En consecuencia, sólo será posible hablar positivamente de culpa cuando se haya infringido una norma. La culpa exige, pues, que el sujeto que la protagoniza o ejecuta sea responsable de ella, es decir, que el individuo ha de ser consciente de las consecuencias de la acción, y que ha de realizarla de modo voluntario y deliberado. Además, para que la culpa sea objeto de reprobación o castigo es imprescindible que la norma quebrantada haya sido previamente reconocida y aceptada como pauta imperativa de bondad o verdad, utilidad o convenio. Sólo de este modo puede situarse el concepto de culpabilidad en el ámbito moral y jurídico. El sentimiento de culpa —que no la culpa en sí— es en efecto un estado de ánimo o un sentimiento inseparable de la duda, mientras que el arrepentimiento, el remordimiento o la vergüenza, implican siempre el hecho de haber cometido una «mala» acción. Consideremos, desde la exposición de estos criterios, el papel que Teodosia, Leocadia y Marco Antonio desempeñan en Las dos doncellas.



Teodosia es una falsa doncella

Teodosia es una falsa doncella. Ha conocido varón. Precisamente en las consecuencias de ese conocimiento se basa buena parte de la fábula narrativa, que arranca con esta protagonista buscando desesperadamente a su Marco Antonio, con el fin de obligarle a cumplir la promesa de matrimonio, cuyos frutos ya se han degustado. Mueven a Teodosia un sentimiento y un objetivo: la culpa y el matrimonio. Logrado el objetivo matrimonial, el sentimiento de culpabilidad desaparecerá, ya que tras este logro nada habrá entonces que lamentar. Pero si Marco Antonio no aparece, o no cumple su palabra, a Teodosia sólo le estará reservada la deshonra y la purgación de su pecado. El arrepentimiento, en este caso, sólo resolvería los problemas relativos a la conciencia individual de la protagonista, pero en absoluto repararía el daño y el descrédito sociales objetivados en la opinión pública, esto es, la honra.

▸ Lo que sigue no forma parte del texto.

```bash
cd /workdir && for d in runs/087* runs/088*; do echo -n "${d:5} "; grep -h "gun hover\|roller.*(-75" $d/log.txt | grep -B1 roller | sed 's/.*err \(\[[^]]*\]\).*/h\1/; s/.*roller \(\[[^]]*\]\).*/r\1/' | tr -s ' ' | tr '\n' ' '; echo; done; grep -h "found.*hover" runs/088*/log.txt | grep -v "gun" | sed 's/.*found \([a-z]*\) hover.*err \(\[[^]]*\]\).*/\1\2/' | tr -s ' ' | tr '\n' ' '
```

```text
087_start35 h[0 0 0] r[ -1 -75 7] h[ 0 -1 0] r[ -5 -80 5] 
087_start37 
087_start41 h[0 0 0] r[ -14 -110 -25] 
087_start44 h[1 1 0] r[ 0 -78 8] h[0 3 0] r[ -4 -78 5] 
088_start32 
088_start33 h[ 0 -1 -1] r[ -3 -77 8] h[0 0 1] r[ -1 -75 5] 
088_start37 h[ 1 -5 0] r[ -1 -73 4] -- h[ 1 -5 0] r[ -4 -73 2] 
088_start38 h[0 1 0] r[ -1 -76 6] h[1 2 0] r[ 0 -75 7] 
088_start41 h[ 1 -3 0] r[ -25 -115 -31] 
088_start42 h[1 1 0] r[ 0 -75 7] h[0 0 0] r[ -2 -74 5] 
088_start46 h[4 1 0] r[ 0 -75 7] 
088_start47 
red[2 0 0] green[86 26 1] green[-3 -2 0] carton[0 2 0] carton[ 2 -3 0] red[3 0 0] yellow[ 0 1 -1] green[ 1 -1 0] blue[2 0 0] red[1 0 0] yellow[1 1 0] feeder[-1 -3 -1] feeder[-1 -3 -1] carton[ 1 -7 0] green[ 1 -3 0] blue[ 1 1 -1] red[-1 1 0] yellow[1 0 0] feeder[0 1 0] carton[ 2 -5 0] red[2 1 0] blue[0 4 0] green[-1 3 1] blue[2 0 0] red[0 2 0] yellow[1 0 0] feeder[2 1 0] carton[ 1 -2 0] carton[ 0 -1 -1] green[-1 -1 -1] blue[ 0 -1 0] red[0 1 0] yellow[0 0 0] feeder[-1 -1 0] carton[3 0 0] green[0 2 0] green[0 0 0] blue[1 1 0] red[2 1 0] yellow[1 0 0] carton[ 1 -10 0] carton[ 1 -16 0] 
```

A lo largo de la novela, los cuatro personajes protagonistas —Teodosia / Teodoro, Rafael, Leocadia / Francisco y Marco Antonio— enunciarán diferentes discursos críticos acerca de la culpa, especialmente desde el punto de vista del papel que cada uno de ellos ha desempeñado funcionalmente en el proceso que los inculpa. La primera de estas intervenciones corresponde a Teodosia, en la forma de un monólogo «interior» expresado en voz alta, y que constituye un ejemplo crítico de autoinculpación, como ejercicio y como representación, la cual percibe con toda nitidez su, entonces desconocido para todos, hermano Rafael.


¡Ay de mí una y mil veces, que tan a rienda suelta me dejé llevar de mis deseos! ¡Oh palabras fingidas, que tan de veras me obligastes a que con obras os respondiese! Pero ¿de quién me quejo, cuitada? ¿Yo no soy la que quise engañarme? ¿No soy yo la que tomó el cuchillo con sus mismas manos, con que corté y eché por tierra mi crédito, con el que de mi valor tenían mis ancianos padres? ¡Oh fementido Marco Antonio! (445).


Delatada por sí misma, por su propio discurso, el secreto se hace público. Rafael toma declaración al huésped[6], y una vez más será la conjugación de dos conceptos, el secreto y la curiosidad, la que ponga a disposición del lector una crítica de la culpabilidad, como hecho y como sentimiento, desarrollada ya no sólo como representación, sino sobre todo como ejercicio, más precisamente, como ejercicio logoterápico del propio sujeto, que se inculpa a sí mismo de forma desesperada:


Soy una desdichada doncella, a lo menos una que lo fue no ha ocho días, y lo dejó de ser por inadvertida y loca, y por creerse de palabras compuestas y afeitadas de fementidos hombres. Mi nombre es Teodosia. […] con la promesa de ser mi esposo, a pesar de sus padres, que para otra le guardaban, di con todo mi recogimiento en tierra, y sin saber cómo, me entregué en su poder a hurto de mis padres, sin tener otro testigo de mi desatino que un paje de Marco Antonio, que este es el nombre del inquietador de mi sosiego; y apenas hubo tomado de mí la posesión que quiso, cuando de allí a dos días desapareció del pueblo sin que sus padres ni otra persona alguna supieran decir ni imaginar dónde había ido. Cual yo quedé, dígalo quien tuviere poder para decirlo, que yo no sé, ni supe más de sentillo. Castigué mis cabellos, como si ellos tuvieran la culpa de mi yerro (447-448).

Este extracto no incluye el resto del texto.